Co-authored with Ferdinand Francken, LEAD programme Coordinator, Ministry of Foreign Affairs
The economic perspectives of young people in many developing countries are extremely poor, and unemployment rates staggering high. Even when jobs are available, there is often a mismatch between the skills young people can offer and those required by employers. In some of these countries, poverty, social instability and political violence lead to migration and radicalisation. This is why addressing youth unemployment ranks high on both international and local development priorities, including Dutch development policy and the 2030 agenda for sustainable development.
In 2015, the Dutch Ministry of Foreign Affairs set up the Local Employment for Development in Africa (LEAD) programme. The overall objective of LEAD is to generate sustainable income for youth by creating in total 17, 000 sustainable jobs offering decent work directly to young people in Algeria, Egypt, Libya, Tunisia, Mali, Nigeria and Somalia.
LEAD seeks to stimulate entrepreneurship among youth and enhance their employability, with a special focus on women. It supports young entrepreneurs through business and social skills training, mentoring and local coworking spaces, incubators and innovation labs. The programme can link up young entrepreneurs with interested investors and help in getting access to finance. With business and social skills training, young people can increase their chances of getting into the labour market.
Hivos is one of the four implementing partners of LEAD. Within the programme, Hivos supported over 10 coworking spaces in 2016 for young people in remote regions in North Africa, where high unemployment, lack of future prospects and limits on free expression contribute significantly to societal discontent and migration.

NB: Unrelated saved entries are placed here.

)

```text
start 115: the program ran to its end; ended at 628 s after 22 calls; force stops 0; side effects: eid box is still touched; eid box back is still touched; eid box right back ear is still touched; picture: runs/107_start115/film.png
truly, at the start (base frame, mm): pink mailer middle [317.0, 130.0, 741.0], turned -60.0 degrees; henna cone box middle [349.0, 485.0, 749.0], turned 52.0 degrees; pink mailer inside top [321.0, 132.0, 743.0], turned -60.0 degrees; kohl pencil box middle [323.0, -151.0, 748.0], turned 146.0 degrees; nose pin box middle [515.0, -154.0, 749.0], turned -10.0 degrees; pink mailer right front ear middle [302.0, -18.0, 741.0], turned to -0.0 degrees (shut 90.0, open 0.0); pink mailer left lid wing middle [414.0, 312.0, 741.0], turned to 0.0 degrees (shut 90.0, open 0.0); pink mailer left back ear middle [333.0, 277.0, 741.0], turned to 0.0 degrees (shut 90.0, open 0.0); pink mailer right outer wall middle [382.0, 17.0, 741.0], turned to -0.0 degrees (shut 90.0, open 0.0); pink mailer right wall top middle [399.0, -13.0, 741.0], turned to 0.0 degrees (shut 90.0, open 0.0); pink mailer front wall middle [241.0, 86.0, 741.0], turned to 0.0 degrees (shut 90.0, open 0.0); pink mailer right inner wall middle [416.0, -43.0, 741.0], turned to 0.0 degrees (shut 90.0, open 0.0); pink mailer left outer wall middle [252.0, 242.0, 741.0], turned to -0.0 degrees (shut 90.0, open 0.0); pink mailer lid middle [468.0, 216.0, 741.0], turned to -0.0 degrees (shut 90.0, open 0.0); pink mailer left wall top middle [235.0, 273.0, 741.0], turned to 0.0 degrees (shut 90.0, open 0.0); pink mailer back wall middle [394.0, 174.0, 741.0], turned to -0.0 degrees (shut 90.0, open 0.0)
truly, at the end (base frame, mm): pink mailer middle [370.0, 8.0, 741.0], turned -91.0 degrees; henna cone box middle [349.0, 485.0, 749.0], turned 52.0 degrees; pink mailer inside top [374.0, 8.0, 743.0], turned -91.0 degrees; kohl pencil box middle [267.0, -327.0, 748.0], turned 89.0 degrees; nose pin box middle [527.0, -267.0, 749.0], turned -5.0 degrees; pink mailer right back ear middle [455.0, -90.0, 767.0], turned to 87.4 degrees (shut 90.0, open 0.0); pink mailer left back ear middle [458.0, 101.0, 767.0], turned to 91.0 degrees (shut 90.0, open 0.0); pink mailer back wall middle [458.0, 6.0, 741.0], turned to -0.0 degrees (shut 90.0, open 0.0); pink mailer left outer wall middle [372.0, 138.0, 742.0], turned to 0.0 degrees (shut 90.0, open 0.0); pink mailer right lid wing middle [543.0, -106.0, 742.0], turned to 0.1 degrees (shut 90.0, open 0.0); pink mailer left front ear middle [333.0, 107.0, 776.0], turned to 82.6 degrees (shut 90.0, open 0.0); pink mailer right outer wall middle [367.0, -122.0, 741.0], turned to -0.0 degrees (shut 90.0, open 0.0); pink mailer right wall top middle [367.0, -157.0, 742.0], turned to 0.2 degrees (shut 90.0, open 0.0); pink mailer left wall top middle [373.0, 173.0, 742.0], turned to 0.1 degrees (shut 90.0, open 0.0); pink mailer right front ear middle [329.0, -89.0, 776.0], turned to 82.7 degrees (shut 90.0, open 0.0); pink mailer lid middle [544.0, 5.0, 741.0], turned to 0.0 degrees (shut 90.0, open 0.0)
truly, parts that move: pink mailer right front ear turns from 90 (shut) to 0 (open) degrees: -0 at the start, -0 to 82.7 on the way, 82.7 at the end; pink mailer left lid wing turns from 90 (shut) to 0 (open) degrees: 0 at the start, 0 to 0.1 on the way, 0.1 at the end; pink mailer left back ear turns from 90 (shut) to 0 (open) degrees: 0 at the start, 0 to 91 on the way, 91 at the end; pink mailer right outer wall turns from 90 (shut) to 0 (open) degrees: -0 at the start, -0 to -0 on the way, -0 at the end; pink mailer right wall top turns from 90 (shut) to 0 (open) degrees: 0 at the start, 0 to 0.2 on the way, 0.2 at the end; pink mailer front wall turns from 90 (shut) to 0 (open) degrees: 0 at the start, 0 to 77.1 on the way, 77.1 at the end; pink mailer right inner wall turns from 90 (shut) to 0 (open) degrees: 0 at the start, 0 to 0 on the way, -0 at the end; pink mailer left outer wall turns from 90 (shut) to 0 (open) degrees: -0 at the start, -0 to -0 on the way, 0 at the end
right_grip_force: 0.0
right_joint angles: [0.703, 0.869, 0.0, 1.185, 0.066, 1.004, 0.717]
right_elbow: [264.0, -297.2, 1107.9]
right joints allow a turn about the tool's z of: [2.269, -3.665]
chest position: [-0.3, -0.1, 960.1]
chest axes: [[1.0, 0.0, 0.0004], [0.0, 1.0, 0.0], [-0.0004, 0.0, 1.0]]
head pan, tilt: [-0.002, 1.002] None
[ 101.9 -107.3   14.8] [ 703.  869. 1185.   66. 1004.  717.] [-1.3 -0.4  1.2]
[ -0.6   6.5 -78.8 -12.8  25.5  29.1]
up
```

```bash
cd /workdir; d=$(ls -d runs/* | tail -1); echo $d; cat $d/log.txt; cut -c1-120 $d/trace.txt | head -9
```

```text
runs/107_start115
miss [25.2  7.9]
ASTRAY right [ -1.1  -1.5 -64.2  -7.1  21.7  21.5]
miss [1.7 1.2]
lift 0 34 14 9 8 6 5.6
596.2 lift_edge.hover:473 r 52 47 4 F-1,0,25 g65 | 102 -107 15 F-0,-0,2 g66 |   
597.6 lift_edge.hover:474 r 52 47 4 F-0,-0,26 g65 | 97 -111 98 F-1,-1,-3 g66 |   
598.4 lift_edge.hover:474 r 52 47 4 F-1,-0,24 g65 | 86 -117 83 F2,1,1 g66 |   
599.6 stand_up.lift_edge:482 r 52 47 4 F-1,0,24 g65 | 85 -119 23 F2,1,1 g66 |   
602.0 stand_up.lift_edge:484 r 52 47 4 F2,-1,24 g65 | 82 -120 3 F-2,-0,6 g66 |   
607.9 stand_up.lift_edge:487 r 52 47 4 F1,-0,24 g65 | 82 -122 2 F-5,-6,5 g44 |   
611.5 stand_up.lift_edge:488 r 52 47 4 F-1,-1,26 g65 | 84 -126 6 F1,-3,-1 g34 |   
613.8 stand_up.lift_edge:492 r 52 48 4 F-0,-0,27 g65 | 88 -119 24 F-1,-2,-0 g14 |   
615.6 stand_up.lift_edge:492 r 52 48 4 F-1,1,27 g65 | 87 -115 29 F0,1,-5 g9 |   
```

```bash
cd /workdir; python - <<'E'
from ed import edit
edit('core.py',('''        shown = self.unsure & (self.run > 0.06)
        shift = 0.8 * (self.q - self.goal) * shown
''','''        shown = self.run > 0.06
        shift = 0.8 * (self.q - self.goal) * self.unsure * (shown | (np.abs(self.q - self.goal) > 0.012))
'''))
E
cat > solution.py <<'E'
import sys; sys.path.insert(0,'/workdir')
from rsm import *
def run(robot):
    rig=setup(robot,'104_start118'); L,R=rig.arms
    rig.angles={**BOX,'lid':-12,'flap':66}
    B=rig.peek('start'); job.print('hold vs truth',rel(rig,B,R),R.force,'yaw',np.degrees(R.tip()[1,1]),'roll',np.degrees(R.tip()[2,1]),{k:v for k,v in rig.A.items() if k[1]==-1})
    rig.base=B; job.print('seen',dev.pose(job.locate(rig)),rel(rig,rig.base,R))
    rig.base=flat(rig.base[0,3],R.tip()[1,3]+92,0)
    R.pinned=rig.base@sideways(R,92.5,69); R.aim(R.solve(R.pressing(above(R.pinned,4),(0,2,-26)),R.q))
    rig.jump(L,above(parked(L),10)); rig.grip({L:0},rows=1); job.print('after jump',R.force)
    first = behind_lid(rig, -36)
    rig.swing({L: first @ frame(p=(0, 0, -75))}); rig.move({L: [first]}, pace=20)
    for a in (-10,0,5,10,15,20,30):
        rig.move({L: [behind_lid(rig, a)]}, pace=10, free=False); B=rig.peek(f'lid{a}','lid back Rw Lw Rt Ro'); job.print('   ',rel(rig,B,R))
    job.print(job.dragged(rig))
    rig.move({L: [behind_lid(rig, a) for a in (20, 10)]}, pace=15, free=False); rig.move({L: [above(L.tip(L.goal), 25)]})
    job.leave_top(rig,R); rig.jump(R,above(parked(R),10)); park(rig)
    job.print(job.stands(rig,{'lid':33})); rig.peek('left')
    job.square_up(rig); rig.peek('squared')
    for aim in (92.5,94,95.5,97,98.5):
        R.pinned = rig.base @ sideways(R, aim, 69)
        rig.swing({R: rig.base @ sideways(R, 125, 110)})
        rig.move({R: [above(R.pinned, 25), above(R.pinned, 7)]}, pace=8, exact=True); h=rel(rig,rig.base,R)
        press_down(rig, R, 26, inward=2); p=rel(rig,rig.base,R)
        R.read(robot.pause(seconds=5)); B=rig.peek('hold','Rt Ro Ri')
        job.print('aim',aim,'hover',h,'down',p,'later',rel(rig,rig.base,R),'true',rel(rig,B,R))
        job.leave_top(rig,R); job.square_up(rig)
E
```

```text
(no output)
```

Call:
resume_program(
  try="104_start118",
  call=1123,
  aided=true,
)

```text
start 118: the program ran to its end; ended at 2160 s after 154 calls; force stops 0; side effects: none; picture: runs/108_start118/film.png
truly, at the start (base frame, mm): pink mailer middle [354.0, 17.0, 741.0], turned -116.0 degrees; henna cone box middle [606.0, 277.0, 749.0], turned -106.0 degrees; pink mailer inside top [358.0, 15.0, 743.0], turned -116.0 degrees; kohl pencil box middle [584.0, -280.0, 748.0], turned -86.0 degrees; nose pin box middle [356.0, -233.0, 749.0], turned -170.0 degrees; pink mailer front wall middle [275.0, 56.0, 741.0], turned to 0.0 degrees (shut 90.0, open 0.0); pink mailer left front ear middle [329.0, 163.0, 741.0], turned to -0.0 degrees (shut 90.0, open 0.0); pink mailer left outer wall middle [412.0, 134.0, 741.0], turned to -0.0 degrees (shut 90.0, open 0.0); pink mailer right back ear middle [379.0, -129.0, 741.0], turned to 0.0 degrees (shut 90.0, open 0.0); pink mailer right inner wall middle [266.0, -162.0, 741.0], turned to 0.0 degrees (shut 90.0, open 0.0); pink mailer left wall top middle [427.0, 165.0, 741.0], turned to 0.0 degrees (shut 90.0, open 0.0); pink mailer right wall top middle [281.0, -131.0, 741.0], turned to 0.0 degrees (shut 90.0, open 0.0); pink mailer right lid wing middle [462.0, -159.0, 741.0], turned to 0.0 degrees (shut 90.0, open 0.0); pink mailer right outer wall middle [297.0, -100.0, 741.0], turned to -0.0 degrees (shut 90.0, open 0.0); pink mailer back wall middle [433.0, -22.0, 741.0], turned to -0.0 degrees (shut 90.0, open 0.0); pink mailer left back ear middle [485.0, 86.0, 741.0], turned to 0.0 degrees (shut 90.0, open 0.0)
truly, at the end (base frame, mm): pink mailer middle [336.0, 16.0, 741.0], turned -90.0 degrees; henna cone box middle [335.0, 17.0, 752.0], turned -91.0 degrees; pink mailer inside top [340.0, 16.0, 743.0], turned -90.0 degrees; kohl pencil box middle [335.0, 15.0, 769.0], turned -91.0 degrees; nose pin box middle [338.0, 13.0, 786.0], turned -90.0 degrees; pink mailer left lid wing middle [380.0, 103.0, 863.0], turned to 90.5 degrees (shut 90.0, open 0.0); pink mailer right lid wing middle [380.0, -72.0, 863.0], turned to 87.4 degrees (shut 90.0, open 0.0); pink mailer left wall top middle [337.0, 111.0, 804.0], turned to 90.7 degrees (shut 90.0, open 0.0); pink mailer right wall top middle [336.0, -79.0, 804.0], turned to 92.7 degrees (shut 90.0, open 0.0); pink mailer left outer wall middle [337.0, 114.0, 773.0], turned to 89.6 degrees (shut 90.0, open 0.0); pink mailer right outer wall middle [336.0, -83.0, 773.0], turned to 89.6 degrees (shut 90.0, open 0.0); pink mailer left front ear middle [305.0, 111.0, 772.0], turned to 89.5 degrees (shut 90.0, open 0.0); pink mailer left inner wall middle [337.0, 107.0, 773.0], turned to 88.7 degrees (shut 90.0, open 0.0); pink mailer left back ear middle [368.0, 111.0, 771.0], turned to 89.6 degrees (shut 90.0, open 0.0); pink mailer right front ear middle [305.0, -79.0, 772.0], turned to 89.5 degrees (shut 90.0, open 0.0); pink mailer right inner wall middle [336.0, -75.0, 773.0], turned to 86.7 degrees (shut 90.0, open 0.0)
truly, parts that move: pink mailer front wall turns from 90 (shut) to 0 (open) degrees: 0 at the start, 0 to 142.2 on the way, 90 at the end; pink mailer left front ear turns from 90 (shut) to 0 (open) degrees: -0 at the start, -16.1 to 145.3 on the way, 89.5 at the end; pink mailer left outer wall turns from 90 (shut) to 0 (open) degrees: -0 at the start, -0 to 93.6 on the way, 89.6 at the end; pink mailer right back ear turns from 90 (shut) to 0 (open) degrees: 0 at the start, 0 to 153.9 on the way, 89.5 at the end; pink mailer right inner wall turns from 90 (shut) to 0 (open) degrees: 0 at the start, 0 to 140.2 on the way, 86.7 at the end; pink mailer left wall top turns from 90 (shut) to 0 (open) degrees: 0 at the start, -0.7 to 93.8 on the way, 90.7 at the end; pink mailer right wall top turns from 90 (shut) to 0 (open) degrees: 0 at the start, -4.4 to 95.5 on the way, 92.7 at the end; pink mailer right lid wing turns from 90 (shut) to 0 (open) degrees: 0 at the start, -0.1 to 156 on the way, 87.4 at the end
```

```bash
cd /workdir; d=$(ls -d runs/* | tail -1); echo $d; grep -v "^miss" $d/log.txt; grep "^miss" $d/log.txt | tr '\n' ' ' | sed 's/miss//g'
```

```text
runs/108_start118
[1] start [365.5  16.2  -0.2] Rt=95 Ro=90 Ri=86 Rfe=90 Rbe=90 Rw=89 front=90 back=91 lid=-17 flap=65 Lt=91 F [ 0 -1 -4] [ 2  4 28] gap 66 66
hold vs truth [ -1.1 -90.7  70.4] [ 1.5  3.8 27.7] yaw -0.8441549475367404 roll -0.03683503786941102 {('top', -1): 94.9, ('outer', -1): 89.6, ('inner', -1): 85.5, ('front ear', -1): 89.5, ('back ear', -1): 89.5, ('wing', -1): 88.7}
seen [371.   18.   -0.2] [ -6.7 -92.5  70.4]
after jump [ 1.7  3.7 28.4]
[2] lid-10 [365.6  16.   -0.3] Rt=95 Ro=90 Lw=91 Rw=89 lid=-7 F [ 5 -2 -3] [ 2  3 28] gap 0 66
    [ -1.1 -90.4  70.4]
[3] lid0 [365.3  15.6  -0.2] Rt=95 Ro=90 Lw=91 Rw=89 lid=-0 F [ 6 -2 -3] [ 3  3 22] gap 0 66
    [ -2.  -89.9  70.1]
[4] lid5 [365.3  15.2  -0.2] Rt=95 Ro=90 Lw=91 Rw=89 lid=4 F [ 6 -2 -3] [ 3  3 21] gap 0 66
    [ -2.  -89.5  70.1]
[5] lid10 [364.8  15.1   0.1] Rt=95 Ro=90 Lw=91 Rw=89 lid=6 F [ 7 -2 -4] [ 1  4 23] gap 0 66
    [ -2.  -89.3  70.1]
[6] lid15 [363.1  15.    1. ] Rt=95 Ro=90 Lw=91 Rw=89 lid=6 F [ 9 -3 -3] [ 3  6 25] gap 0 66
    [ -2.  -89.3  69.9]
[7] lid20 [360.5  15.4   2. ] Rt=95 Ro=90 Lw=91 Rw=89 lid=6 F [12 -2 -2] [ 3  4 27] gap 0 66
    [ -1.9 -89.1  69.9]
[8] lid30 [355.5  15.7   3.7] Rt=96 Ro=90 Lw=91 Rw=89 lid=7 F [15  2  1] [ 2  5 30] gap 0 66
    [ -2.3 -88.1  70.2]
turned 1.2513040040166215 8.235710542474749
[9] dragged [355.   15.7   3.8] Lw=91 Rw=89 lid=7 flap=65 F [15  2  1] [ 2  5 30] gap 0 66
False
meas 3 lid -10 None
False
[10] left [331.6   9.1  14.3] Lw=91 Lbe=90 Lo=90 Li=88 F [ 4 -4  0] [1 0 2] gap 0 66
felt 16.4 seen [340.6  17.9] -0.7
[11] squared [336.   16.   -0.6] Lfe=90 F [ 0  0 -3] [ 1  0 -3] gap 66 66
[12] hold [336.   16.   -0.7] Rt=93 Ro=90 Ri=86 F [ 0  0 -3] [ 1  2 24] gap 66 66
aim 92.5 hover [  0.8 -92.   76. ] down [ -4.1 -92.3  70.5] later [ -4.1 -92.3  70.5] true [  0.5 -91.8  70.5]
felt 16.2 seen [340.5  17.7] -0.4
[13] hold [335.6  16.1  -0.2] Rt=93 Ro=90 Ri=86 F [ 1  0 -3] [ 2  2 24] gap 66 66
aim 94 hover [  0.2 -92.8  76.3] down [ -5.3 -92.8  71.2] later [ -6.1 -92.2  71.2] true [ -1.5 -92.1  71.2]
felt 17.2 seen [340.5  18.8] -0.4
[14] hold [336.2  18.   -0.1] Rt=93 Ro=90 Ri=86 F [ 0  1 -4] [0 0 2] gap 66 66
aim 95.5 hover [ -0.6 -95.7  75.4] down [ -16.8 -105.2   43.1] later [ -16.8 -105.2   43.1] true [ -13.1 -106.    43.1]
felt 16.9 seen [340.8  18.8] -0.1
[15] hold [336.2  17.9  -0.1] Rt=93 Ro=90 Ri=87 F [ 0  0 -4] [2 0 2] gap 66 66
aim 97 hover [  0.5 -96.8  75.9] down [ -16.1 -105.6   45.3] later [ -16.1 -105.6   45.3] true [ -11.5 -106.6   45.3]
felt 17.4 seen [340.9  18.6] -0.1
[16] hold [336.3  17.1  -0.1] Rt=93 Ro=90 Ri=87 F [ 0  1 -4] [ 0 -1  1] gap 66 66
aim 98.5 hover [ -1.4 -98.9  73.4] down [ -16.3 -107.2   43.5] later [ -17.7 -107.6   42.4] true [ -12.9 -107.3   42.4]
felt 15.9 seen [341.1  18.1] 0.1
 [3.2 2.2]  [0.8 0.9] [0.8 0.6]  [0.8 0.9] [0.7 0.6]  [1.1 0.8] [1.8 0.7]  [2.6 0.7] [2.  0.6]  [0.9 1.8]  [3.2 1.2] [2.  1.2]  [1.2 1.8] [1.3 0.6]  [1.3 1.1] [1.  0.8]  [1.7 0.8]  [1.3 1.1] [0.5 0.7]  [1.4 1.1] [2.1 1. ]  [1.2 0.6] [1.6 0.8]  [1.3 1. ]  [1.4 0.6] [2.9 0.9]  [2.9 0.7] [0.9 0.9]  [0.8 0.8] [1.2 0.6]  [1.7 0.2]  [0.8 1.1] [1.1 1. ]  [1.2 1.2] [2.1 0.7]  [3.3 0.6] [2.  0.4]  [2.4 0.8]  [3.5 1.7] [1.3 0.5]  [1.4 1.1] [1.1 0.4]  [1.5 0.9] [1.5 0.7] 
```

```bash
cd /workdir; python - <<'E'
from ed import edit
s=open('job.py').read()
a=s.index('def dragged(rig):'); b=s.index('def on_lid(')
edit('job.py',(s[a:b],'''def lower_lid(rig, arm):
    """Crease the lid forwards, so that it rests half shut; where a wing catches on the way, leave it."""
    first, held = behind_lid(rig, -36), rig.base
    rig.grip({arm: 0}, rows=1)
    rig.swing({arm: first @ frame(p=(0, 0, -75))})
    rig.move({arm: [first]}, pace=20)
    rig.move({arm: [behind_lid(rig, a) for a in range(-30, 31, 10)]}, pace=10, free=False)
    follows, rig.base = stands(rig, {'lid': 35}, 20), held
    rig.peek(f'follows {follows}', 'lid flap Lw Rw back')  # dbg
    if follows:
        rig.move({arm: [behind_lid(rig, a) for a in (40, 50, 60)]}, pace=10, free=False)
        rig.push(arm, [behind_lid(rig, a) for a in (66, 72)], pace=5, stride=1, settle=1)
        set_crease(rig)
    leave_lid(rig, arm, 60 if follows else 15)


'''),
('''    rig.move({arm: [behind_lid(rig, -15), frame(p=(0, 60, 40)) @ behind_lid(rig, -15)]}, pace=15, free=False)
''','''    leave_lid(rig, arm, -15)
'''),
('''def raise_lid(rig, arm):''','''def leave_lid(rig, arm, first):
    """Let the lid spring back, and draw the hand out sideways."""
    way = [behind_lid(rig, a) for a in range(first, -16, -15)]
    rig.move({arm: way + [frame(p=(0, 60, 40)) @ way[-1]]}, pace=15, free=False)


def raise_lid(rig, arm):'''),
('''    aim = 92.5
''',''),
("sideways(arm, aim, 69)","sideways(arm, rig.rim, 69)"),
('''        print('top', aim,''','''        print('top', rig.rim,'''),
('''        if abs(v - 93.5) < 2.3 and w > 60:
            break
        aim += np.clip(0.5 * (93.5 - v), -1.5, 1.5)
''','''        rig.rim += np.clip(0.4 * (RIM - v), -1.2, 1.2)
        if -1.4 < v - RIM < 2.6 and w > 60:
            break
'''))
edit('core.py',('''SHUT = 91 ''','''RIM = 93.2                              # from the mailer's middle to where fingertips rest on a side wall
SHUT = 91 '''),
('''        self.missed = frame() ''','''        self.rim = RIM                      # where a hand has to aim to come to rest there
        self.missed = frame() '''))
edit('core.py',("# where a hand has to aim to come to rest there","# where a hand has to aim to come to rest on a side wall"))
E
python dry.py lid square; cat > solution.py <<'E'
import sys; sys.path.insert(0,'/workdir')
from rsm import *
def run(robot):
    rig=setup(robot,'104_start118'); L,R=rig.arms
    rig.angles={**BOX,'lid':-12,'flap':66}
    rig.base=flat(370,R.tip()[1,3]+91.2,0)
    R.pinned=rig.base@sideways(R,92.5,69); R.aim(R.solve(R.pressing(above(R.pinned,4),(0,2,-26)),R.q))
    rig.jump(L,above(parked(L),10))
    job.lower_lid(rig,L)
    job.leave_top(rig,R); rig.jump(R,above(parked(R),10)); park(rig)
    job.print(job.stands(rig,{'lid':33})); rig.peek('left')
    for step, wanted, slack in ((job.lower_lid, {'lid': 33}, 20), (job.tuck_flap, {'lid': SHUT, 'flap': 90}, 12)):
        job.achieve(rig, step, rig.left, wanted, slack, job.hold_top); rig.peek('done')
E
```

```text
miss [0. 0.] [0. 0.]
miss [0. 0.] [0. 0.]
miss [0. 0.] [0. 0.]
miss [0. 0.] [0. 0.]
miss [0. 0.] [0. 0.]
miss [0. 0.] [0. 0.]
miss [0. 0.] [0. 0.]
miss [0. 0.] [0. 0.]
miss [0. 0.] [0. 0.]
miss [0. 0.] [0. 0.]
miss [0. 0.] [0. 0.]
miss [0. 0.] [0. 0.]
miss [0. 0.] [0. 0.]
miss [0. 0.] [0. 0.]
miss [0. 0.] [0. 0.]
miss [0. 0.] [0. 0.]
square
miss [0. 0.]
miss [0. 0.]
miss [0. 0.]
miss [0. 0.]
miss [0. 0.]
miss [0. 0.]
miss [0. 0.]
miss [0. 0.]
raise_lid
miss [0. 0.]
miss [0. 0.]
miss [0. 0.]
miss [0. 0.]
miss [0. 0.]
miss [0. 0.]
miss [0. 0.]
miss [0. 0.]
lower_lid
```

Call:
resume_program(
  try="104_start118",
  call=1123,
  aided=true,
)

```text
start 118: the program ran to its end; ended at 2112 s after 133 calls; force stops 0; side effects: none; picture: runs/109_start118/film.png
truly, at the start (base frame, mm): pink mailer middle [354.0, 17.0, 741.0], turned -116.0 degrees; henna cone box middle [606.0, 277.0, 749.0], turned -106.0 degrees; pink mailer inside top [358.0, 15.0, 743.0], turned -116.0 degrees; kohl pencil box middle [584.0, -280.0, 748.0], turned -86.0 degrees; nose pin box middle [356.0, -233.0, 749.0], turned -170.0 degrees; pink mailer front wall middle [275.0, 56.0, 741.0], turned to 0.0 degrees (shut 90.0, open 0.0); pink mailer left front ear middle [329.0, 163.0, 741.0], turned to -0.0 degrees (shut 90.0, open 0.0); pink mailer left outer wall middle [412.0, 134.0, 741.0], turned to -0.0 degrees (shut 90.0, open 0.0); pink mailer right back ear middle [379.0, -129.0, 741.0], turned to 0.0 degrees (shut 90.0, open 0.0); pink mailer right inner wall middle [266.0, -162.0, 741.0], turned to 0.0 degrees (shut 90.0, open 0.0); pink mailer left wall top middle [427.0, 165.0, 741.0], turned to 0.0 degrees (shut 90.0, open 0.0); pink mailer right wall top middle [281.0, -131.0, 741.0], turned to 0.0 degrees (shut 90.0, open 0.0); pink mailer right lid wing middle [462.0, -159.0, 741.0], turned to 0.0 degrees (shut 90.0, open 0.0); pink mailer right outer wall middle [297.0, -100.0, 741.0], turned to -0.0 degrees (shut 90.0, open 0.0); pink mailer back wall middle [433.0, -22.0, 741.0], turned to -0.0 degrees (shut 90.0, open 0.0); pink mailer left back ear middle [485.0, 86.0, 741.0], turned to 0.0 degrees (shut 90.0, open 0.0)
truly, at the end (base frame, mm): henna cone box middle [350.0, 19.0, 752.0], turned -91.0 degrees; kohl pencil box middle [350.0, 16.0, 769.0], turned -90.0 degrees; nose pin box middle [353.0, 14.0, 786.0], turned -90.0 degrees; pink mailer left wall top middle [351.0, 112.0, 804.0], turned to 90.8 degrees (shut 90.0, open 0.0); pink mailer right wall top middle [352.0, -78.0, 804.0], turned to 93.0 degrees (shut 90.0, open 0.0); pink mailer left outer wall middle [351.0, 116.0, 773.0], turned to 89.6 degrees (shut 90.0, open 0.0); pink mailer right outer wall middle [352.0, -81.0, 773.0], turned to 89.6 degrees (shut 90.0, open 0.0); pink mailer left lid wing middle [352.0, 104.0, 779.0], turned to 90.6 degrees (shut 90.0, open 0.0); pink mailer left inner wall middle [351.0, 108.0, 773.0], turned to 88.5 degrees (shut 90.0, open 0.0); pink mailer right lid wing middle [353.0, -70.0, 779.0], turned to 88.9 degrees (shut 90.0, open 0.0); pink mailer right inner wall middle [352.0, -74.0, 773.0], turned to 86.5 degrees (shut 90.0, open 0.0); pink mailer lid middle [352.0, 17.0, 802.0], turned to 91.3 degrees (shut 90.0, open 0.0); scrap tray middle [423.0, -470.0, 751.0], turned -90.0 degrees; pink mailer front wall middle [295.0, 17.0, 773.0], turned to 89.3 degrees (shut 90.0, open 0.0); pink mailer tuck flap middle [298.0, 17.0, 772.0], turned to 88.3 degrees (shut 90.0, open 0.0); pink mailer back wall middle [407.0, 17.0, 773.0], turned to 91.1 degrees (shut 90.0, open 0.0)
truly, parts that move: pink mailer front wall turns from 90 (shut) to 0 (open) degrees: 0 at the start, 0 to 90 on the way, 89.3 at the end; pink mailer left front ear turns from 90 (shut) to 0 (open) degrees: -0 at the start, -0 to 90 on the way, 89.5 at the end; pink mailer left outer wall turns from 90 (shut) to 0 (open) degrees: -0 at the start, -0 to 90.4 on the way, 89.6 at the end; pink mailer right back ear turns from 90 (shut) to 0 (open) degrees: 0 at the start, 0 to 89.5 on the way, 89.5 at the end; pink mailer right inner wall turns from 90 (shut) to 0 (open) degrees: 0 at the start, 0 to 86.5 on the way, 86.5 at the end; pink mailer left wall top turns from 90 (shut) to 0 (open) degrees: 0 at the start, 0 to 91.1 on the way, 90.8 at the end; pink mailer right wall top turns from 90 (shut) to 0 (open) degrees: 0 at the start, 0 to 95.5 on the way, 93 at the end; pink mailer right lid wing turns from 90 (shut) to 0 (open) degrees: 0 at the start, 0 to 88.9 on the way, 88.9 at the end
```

One interesting example was the establishment of the Cirta coworking space in Kef, a small city in the Atlas Mountains in northwestern Tunisia. The city is plagued by skyrocketing youth unemployment rates, while terrorist groups in the mountains recruit young city people desperate for work. However, thanks to the training Hivos provided on business modelling, finance, marketing, leadership and community building, in November 2016 young Tunisian entrepreneur Walid Hammami opened Cirta, a cultural and co-working space.
Walid built the space in the middle of a poor neighborhood in Kef to stimulate dialogue and cooperation among young people. Cirta’s activities have rapidly expanded and it now employs 11 young people. Cirta also receives mentoring and financial support from Cogite, one of Hivos’ local partners and Tunisia’s first-ever coworking space, located in Tunis. Cogite was named the world’s third best co-working space by Forbes in 2016. The space hosts more than 100 co-workers daily and holds close to 100 events a year. Houssem Aoudi, co-founder of Cogite and Hivos partner since 2013, explains the need for mentoring new spaces. “Cogite has become a green oasis in Tunisia. A place where like-minded people can meet and build our country together. People don’t leave to Europe just for better salaries. They leave because of our closed culture, because you can’t be free and join forces to build something good. Cogite was the first oasis, but I dream of thousands of safe spaces throughout the country, all serving different sectors and communities, like Cirta.”
For Hivos and the Dutch Ministry of Foreign Affairs, these results are clear evidence of how LEAD benefits young entrepreneurs like Walid Hammami. The programme plans to establish more co-working spaces, thus creating structural solutions that give young people the productive economic future they aspire to and deserve.